Kontakte anderer Art knüpfe ich heute bei einer Hafentour. Hinter mir auf dem Ausflugsdampfer sitzen Werner und Rainer, zwei jung gebliebene mitsechziger aus dem Ruhrgebiet, die sich in breitem Ruhrpottslang unterhalten und so ihre Herkunft nicht verleugnen. Später treffe ich sie in dem einzigen Restaurant des Ortes
und wir trinken ein paar Bier zusammen. Auch wenn Liepaja und Ventspils nur
150 km Luftlinie auseinander liegen so trennt sie musikalisch doch Welten: Hier in Ventspils gibts nur Bohlen inspirierten Russenpop und ABBA zu hoeren ("No Face, no name, no number" - zuletzt habe ich diesen Mordern Talking Hit am Baikalsee gehoert)

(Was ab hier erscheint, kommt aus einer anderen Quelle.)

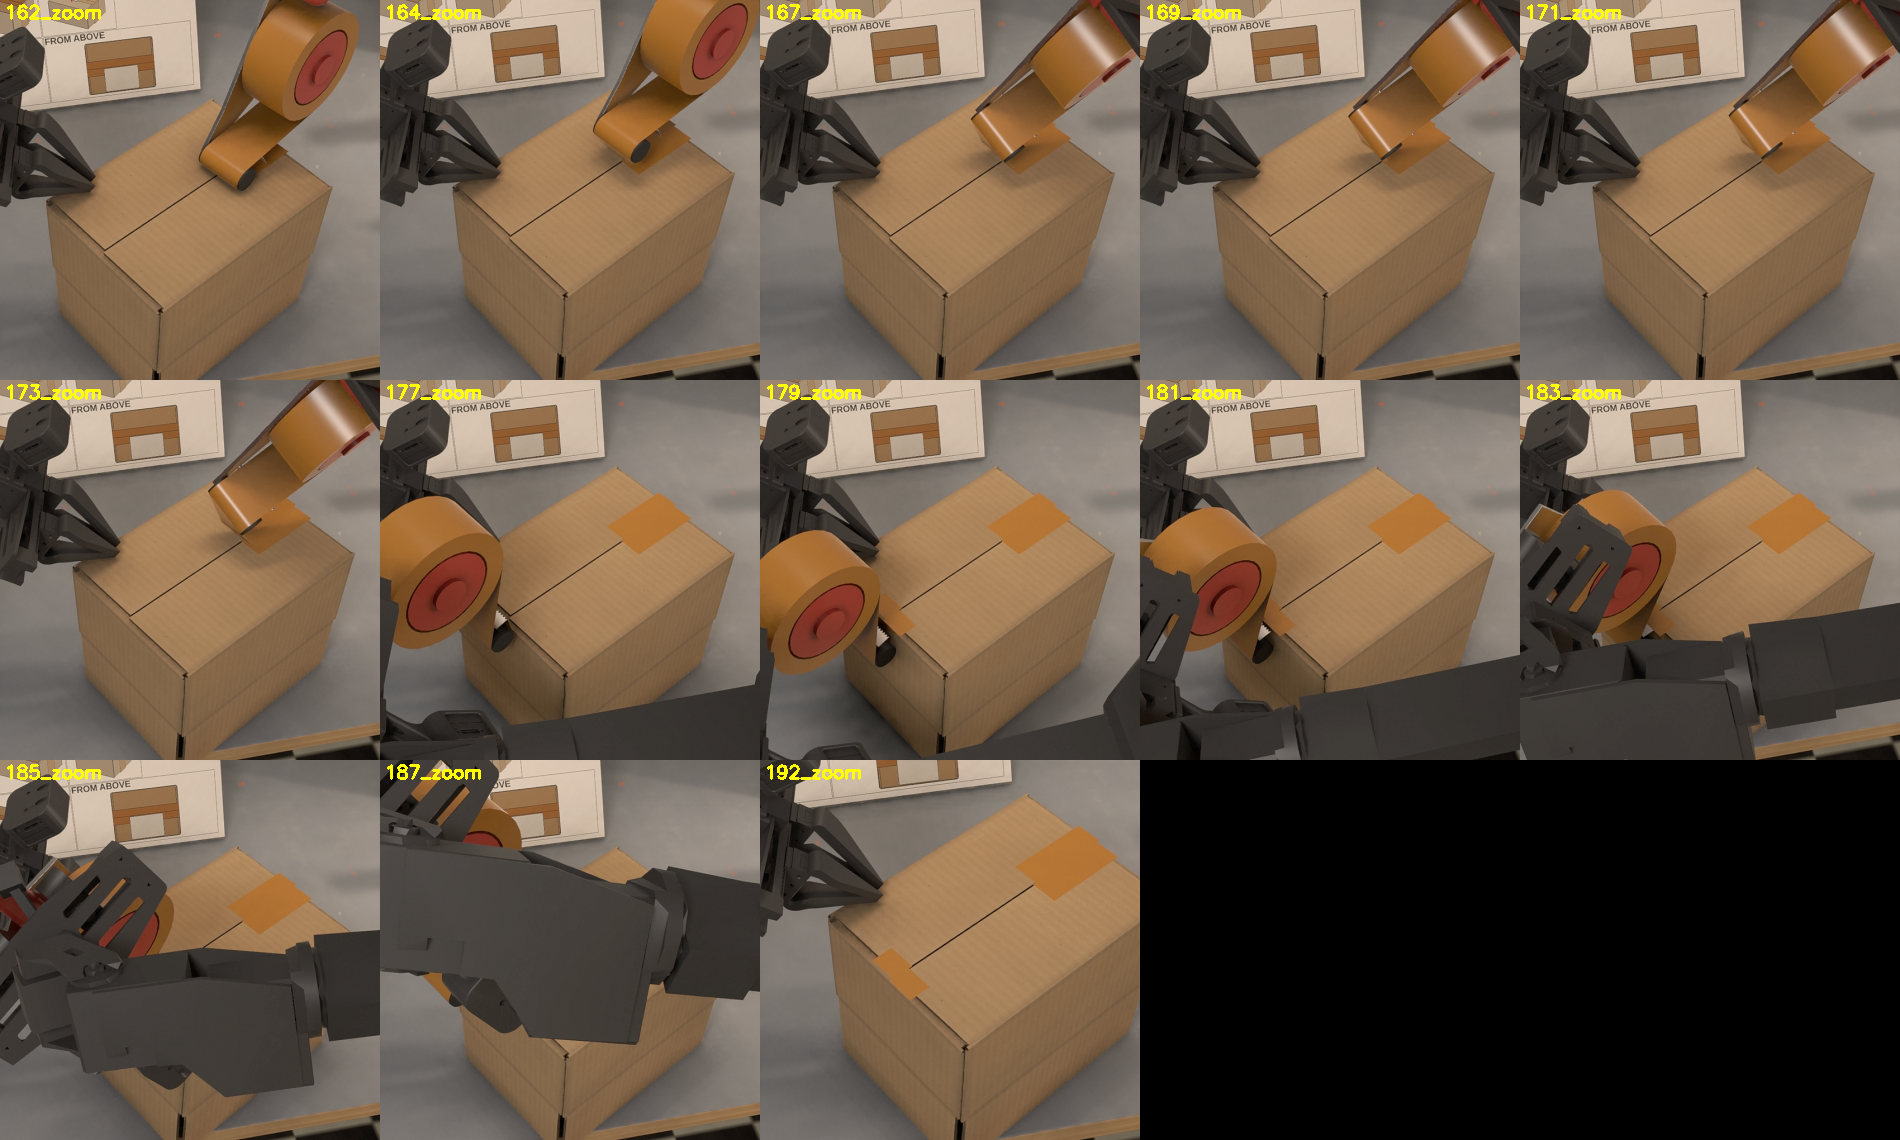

Etwas deprimierend ist der Besuch des lokalen Scandlines Büros. Ventspils wird direkt von einer Fähre von Rostock aus angefahren (ein Weg den auch Rainer und Werner hierher genommen haben). Auch hier ist unsere COAST Software seit kurzem im Einsatz. Die Bedienerin klagt aber über das Manko, nicht jederzeit eine Ladeliste erzeugen zu können. Die Arme hat zwei Rechner an ihrem Arbeitsplatz um die durch geschlichen Vorgaben geforderten Dokumente vor einer Abfahrt von Hand per Excel zu erzeugen (im Hafen in Klaipeda auf litauischer Seite hat man dieses Problem nicht). Noch vor einer Woche habe ich an einer Problemloesung hierfür gearbeitet, leider muss sie sich noch etwas gedulden, bis eine neue COAST-Version ihren langen Weg von Hamburg hierher findet. Wenigstens kann ich ihr zeigen, wie sie mit dem Porthandling-Dialog eine Partie Tetris spielen (CTRL+ALT-T,E,T,R,I,S) und ihre Wartezeit damit verkürzen und kurzweiliger gestalten kann. Außerhalb der Hauptsaison gibt es hier nicht viel zu tun.


Morgen gehts über Riga nach Parnue (Estland) und dann endlich auf die Insel Saarema.